Local band, businesses join forces for ‘Halfway to St. Patty’s Day’ celebration

NORWICH – A “Halfway to St. Patty’s Day” celebration is set for Friday night, with two local businesses and a local band joining forces for what’s expected to be a fun-filled evening.

“Halfway to St. Patty’s Day celebrations take place all around this country and around the world,” said Frank Revoir, member of The Ryan Clan who will be performing Friday.

The music for the Halfway to St. Patty’s Day celebration kicks off at The Blarney Stone Pub at 9 p.m. and there is no cover. Food from 28 South Broad will be served from 5-10 p.m.

The Ryan Clan has been playing – sometimes separately and sometimes together – since the members were children.

The band is composed of brothers Tim, Pat, Tom and Dan Ryan, cousin Frank Revoir, and brother-in-law Bill Scranton, who is married to the Ryans’ sister.

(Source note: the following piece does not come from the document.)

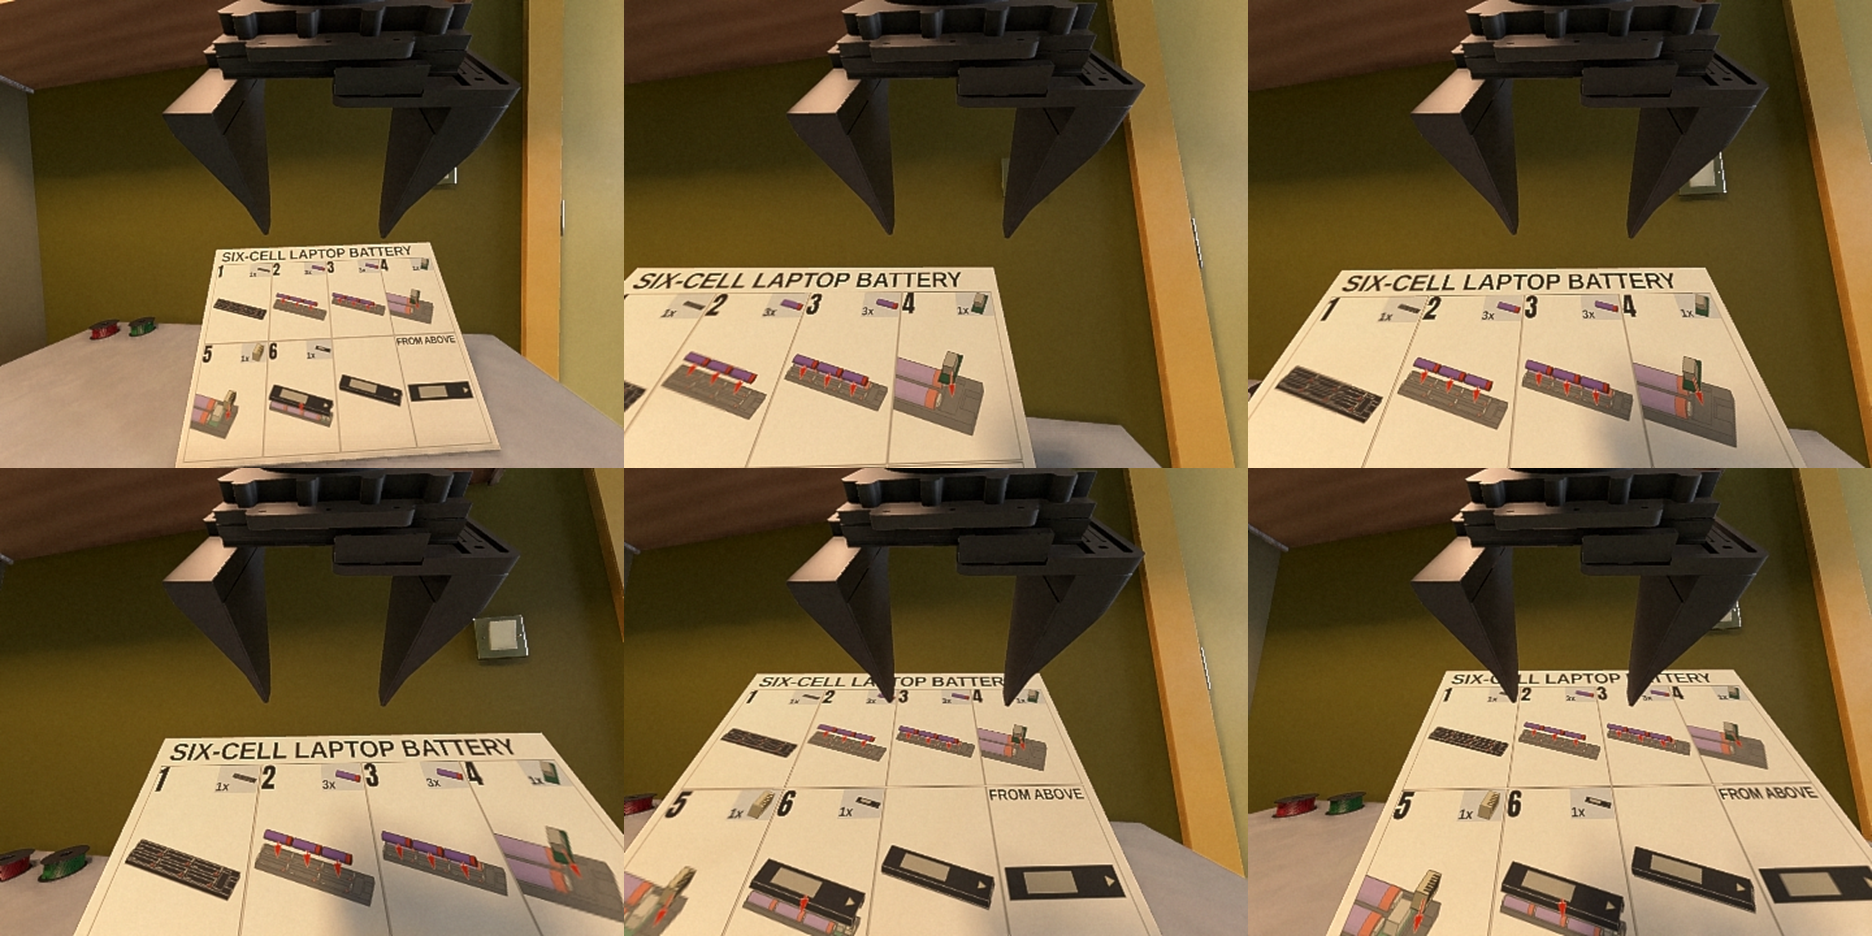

“We started playing Irish music in the early 1980's. We were not the Ryan Clan until approximately 7 years ago,” said Revoir. “Prior to that for several years, we performed under other names such as The Sons of Ireland and The Wild Colonial Boys and our good friend, Mike Carnrike was the band leader and lead singer. However, he decided to venture out in a different direction and he now performs Irish music with his daughter, Patti Carnrike and their group, Glenravel, is well known throughout the area.”



Per the group’s website (theryanclanband.com), “The six member band is known throughout the southern tier as an upbeat, high energy, foot stomping, hand clapping, family band, performing authentic Irish music. Whether young or old, the Ryan Clan motivates their audience into full fledged Irish delirium. If you aren't Irish, you'll wish you were by the end of their performance.”

“We're an Irish pub so it's fun to count down the days until our favorite holiday, said Sarah Woods of The Blarney Stone Pub. “The Ryan Clan are just amazing and always have the crowd dancing a jig.”

“We engage our audience. We talk with them. Tell jokes. And of course, our songs require the audience to sing refrains, clap, yell, etc.,” said Revoir.

Eric Guinn, owner of 28 South Broad, said that his business is offering house made corned beef sandwiches on heidelberg rye, with swiss cheese and cabbage, and a side for $9. “And, of course, my smiling face will be there,” said Guinn.

“We continue to learn new material,” said Revoir. “We generally perform a significant number of gigs in March and September each year, as that is when everyone wants to hear Irish music. During the rest of the year, we tend to perform at private events. We have begun to venture into the Irish Festival scene as well. However, we will never stop performing to our base fans in Norwich and Sherburne where it all began. We are family entertainment. We play many functions at schools and other community centers, that are alcohol-free events and fun for all ages, with many organizations utilizing our services for their fund raising events (i.e. Holy Family School; Catholic Charities).”

With regard to two local businesses joining forces to bring entertainment and food together for the celebration, Guinn said, “I feel that joint efforts like ‘Halfway to St. Patrick's Day’ are helping this community survive and this will become a business standard in order for downtown to thrive. Folks should come out to support downtown and celebrate a fantastic day twice a year.”

Woods said, “What's really nice is that our neighbors at 28 South Broad are getting into the spirit offering fresh corned beef sandwiches to the pub crowd. Local music and food in a hometown pub, we'll raise a pint of Guinness to that!”

“Our community is lucky to have a number of events that bring us together,” said Brenna McCormick. “The local businesses working together to provide a new tradition is another reason for us to be proud to call Norwich home.”